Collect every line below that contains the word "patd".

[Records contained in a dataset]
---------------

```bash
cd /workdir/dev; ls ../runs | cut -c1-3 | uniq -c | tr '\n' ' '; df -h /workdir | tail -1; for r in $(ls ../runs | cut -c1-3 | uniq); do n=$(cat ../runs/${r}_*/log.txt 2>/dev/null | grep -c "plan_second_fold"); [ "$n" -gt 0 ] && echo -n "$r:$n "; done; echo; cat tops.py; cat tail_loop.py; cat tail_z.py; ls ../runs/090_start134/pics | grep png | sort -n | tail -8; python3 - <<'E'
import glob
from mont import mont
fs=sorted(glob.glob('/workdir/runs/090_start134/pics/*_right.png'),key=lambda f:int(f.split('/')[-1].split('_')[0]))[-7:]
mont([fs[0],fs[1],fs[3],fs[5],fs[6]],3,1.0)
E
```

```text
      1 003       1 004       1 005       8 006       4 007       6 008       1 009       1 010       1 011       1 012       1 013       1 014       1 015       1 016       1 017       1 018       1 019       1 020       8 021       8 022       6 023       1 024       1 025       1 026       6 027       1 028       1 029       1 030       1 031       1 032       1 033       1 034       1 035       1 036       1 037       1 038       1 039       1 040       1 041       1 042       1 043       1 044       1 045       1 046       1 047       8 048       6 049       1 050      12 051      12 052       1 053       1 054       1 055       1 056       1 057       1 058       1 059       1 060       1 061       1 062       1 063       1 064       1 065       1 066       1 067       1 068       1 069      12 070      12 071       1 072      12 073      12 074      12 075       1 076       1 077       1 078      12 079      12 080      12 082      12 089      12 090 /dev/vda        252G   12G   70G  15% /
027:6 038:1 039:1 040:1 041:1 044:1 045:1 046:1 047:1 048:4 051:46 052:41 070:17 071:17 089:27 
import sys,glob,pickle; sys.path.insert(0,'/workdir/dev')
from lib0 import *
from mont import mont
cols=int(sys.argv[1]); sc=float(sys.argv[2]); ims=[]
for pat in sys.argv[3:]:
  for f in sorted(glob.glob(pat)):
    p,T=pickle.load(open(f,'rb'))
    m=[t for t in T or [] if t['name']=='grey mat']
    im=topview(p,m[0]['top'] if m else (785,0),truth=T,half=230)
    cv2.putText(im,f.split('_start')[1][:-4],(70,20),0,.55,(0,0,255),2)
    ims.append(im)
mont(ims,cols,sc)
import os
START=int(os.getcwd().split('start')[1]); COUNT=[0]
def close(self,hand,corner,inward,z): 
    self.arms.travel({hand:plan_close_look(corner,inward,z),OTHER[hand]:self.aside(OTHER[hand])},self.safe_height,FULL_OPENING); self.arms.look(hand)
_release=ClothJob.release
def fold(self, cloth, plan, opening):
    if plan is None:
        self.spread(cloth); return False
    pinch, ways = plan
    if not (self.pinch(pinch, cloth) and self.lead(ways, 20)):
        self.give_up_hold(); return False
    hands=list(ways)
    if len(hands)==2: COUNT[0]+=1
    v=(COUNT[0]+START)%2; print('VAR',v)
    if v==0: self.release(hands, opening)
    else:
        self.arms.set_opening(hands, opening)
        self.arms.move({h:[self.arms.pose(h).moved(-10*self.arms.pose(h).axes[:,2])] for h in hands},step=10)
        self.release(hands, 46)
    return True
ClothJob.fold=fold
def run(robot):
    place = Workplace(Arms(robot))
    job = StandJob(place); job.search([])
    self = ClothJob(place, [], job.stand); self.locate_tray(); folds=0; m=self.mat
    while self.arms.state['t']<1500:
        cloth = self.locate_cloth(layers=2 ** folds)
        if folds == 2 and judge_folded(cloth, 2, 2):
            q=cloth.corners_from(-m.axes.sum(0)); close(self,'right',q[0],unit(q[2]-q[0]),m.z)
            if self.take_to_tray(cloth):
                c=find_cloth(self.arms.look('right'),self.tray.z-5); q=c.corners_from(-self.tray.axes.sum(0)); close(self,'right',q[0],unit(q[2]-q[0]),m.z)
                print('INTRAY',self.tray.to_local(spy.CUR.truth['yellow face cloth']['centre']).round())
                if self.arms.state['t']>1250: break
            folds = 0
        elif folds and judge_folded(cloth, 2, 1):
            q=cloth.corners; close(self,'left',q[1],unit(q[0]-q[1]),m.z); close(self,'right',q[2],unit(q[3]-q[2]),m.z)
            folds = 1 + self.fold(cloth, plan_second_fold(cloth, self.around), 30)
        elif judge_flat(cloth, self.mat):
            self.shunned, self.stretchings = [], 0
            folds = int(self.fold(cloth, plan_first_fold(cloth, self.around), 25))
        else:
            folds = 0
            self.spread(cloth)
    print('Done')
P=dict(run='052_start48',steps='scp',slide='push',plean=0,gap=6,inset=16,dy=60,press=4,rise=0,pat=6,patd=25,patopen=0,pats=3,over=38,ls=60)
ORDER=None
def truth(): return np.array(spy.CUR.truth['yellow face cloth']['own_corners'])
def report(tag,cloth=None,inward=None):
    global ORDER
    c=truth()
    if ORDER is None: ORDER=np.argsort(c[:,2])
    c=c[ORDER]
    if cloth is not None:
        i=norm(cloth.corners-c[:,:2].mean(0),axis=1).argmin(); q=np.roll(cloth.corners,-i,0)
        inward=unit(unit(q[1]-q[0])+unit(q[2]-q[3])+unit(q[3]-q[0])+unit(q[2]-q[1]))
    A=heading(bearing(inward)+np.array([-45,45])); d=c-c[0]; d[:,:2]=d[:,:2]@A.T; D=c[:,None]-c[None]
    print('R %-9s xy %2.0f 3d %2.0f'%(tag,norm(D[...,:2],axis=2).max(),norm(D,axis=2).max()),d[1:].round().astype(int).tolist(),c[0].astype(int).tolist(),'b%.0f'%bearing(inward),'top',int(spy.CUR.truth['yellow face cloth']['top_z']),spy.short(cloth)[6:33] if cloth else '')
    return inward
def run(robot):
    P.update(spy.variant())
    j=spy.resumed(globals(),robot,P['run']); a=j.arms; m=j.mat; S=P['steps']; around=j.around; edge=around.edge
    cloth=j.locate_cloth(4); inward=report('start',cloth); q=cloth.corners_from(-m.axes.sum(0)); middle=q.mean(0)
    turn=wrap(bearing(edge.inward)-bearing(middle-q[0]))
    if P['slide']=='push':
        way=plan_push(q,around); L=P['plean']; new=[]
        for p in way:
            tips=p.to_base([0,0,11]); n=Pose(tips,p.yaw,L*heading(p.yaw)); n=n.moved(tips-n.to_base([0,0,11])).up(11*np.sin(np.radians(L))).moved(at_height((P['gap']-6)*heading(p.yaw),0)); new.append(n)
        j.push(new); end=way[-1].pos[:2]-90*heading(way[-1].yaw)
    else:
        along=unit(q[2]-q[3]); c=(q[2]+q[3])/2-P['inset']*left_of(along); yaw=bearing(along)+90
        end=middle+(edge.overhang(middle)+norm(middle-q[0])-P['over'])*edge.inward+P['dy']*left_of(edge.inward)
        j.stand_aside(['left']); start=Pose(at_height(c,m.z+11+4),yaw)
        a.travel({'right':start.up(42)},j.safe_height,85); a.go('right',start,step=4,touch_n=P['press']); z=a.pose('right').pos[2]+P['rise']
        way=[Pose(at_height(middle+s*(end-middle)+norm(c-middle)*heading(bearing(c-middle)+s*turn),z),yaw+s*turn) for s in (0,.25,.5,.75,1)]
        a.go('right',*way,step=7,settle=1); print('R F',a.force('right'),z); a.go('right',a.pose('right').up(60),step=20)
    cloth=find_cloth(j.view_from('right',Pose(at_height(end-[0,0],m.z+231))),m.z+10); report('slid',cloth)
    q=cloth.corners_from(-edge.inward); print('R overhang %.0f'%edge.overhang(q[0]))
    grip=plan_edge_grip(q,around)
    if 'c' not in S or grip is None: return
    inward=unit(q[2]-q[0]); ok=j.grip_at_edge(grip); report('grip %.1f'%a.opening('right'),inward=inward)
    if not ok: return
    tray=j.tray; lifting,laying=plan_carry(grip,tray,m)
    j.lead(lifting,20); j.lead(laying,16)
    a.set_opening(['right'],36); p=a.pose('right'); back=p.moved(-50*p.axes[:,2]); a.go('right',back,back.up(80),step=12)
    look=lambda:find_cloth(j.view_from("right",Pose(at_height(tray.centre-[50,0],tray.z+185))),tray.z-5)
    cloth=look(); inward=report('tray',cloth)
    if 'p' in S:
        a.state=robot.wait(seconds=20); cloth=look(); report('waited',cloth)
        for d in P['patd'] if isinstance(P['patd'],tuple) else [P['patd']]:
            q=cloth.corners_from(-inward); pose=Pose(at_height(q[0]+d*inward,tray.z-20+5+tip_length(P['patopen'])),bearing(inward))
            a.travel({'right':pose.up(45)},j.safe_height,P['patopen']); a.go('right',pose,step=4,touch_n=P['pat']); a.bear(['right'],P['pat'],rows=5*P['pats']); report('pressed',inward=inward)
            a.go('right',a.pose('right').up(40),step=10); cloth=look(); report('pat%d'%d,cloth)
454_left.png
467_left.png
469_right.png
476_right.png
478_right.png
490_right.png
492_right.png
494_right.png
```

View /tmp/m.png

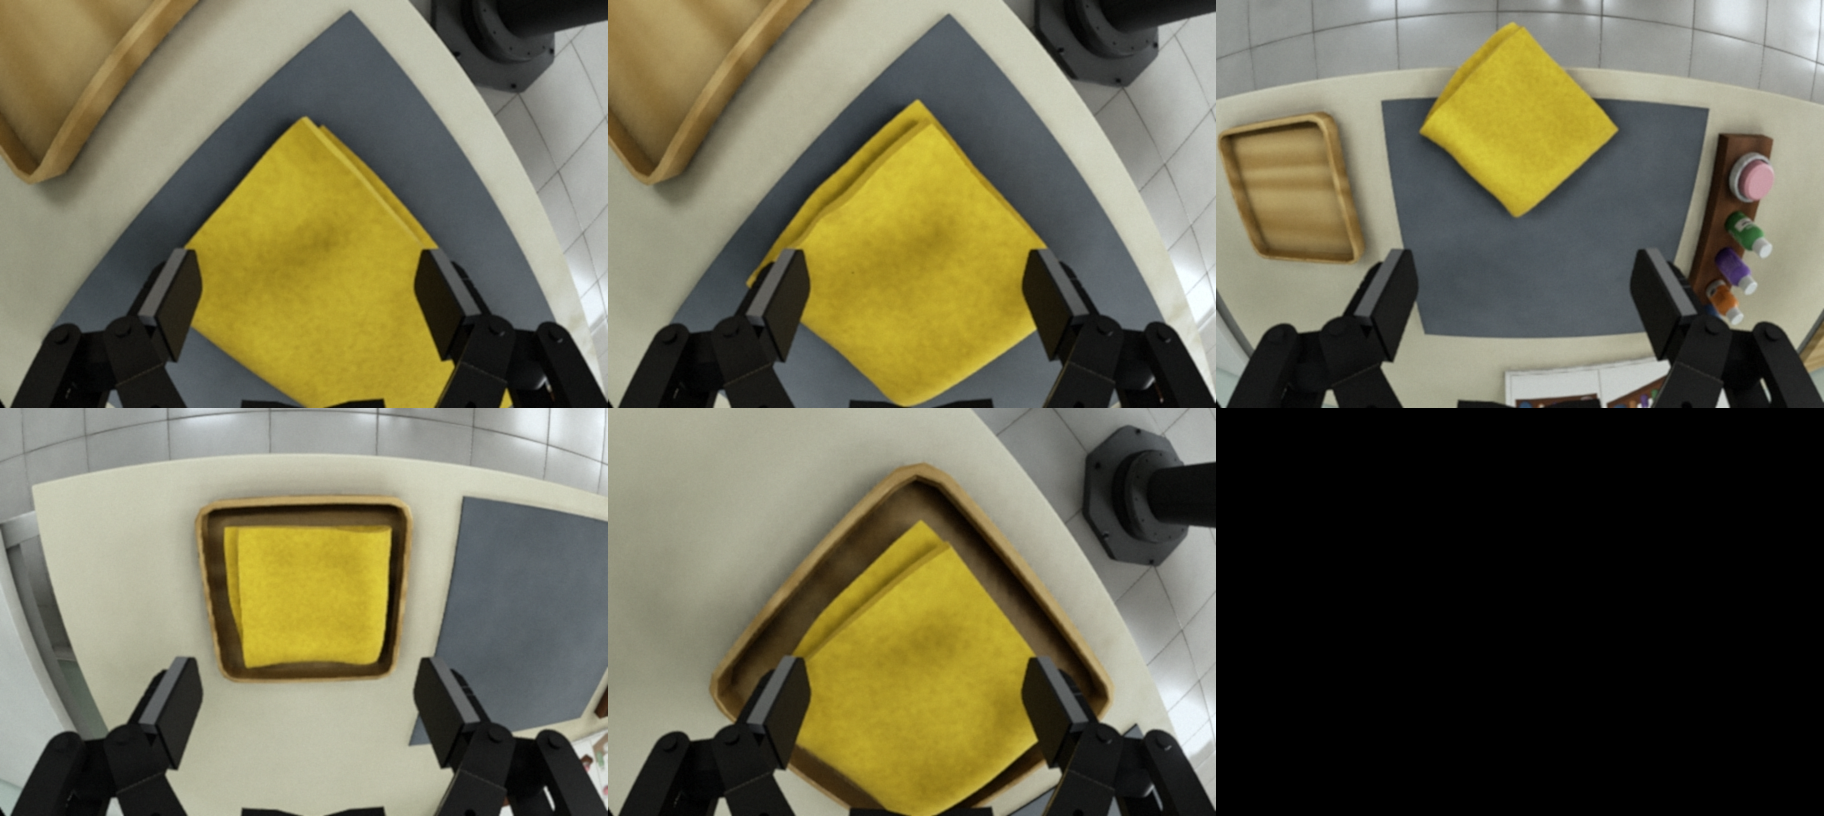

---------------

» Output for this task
P=dict(run='052_start48',steps='scp',slide='push',plean=0,gap=6,inset=16,dy=60,press=4,rise=0,pat=6,patd=25,patopen=0,pats=3,over=38,ls=60)
        for d in P['patd'] if isinstance(P['patd'],tuple) else [P['patd']]:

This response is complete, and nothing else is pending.